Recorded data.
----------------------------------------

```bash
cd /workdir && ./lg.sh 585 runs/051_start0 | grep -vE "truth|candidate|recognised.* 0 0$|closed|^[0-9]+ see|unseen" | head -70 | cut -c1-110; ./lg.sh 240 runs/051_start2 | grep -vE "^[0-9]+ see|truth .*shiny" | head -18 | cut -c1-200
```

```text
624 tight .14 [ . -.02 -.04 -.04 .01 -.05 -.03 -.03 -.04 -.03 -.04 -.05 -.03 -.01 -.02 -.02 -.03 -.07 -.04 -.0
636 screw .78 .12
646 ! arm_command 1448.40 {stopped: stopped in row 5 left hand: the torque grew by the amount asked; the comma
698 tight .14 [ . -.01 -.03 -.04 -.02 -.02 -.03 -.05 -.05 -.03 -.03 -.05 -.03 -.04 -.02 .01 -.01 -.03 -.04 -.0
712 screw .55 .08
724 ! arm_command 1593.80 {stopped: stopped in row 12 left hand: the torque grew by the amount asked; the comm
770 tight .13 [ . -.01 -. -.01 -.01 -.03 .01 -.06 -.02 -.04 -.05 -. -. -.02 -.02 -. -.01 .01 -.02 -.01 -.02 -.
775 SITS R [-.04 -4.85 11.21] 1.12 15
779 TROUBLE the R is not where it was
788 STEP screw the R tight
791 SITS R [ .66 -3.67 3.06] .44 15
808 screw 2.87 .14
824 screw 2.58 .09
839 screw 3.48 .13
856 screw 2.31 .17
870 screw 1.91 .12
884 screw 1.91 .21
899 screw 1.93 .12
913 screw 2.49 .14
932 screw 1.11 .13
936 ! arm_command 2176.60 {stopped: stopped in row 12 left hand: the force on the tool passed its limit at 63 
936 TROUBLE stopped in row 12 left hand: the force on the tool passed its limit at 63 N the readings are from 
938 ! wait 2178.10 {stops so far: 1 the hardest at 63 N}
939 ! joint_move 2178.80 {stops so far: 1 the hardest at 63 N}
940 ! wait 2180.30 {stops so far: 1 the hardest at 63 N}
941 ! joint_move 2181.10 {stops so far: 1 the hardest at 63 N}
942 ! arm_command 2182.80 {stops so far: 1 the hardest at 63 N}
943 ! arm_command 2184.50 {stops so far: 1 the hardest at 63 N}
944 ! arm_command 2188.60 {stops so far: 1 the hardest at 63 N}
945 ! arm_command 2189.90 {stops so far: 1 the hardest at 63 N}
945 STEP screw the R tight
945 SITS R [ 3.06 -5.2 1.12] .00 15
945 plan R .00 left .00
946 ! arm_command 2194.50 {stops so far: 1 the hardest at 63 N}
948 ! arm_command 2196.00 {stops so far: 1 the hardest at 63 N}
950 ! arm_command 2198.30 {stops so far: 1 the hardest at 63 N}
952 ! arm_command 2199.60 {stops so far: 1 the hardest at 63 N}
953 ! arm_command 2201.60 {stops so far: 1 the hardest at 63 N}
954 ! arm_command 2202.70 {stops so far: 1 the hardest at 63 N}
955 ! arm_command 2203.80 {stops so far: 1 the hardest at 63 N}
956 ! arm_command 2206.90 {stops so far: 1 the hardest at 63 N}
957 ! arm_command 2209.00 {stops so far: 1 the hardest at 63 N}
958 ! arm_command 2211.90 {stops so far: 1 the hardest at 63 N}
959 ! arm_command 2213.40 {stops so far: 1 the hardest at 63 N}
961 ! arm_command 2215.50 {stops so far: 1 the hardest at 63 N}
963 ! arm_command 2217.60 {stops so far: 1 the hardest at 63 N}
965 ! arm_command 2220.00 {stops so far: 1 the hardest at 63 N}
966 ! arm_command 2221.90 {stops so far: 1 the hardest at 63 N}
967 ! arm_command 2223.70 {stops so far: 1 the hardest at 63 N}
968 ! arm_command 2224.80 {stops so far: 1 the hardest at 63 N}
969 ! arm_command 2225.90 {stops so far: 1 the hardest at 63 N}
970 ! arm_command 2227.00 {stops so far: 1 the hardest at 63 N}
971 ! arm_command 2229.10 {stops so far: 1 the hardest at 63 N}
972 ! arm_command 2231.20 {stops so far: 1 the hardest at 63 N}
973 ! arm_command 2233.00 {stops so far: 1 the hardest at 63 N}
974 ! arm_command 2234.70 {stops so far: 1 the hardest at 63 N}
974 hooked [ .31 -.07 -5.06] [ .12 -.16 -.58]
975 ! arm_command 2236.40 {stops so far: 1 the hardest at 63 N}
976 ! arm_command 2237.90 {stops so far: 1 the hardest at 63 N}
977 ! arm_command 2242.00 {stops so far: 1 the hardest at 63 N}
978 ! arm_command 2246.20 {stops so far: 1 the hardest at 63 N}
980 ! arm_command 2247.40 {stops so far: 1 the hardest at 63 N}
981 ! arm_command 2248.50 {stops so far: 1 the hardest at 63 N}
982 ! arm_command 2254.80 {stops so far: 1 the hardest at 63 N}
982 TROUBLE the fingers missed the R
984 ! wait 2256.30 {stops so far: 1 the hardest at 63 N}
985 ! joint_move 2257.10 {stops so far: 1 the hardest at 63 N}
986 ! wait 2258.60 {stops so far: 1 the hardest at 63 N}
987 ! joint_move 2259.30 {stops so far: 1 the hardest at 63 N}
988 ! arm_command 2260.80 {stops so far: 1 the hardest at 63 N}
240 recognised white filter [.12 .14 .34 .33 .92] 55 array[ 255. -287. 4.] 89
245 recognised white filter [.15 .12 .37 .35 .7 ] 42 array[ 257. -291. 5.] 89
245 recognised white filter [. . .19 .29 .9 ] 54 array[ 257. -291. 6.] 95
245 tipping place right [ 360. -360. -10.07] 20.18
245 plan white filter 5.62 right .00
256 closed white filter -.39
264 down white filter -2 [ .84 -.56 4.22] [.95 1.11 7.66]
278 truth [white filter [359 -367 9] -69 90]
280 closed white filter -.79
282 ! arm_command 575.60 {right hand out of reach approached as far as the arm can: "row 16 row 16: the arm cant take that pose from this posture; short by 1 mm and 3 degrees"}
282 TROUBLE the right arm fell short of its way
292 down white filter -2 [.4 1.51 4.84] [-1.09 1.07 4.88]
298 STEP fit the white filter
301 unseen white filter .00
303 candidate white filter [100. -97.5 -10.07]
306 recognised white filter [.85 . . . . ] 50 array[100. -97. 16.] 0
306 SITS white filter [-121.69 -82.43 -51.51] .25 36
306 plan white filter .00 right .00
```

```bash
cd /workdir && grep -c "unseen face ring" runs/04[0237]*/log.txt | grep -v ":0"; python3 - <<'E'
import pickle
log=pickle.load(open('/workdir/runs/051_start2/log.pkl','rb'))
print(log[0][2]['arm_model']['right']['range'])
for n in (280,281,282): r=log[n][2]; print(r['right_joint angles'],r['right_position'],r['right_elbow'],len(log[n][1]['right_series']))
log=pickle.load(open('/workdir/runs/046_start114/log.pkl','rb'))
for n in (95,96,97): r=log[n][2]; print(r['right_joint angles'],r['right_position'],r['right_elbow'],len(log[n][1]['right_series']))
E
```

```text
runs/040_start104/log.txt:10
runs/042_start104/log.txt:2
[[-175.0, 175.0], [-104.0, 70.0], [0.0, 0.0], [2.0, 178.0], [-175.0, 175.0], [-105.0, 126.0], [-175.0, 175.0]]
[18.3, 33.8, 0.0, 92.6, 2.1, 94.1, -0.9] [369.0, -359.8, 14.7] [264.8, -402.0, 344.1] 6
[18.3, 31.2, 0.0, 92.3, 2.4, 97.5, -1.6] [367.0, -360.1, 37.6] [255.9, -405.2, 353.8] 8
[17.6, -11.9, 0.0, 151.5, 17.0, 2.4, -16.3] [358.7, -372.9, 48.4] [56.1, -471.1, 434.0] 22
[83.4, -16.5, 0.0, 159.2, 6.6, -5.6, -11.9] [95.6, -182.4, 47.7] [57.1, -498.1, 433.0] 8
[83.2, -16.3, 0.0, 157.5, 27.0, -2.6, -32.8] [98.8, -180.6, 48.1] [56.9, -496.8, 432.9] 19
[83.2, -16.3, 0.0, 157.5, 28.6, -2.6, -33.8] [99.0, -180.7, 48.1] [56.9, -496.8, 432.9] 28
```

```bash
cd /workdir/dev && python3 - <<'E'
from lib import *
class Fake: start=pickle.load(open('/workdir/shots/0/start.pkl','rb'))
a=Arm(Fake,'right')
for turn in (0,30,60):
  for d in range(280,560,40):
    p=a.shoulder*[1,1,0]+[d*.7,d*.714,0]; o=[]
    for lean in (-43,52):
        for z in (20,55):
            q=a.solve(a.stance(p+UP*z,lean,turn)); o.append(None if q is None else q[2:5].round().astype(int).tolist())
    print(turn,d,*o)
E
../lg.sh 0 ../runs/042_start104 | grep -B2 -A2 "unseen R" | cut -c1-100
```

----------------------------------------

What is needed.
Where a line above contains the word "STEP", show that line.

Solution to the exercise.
788 STEP screw the R tight
945 STEP screw the R tight
298 STEP fit the white filter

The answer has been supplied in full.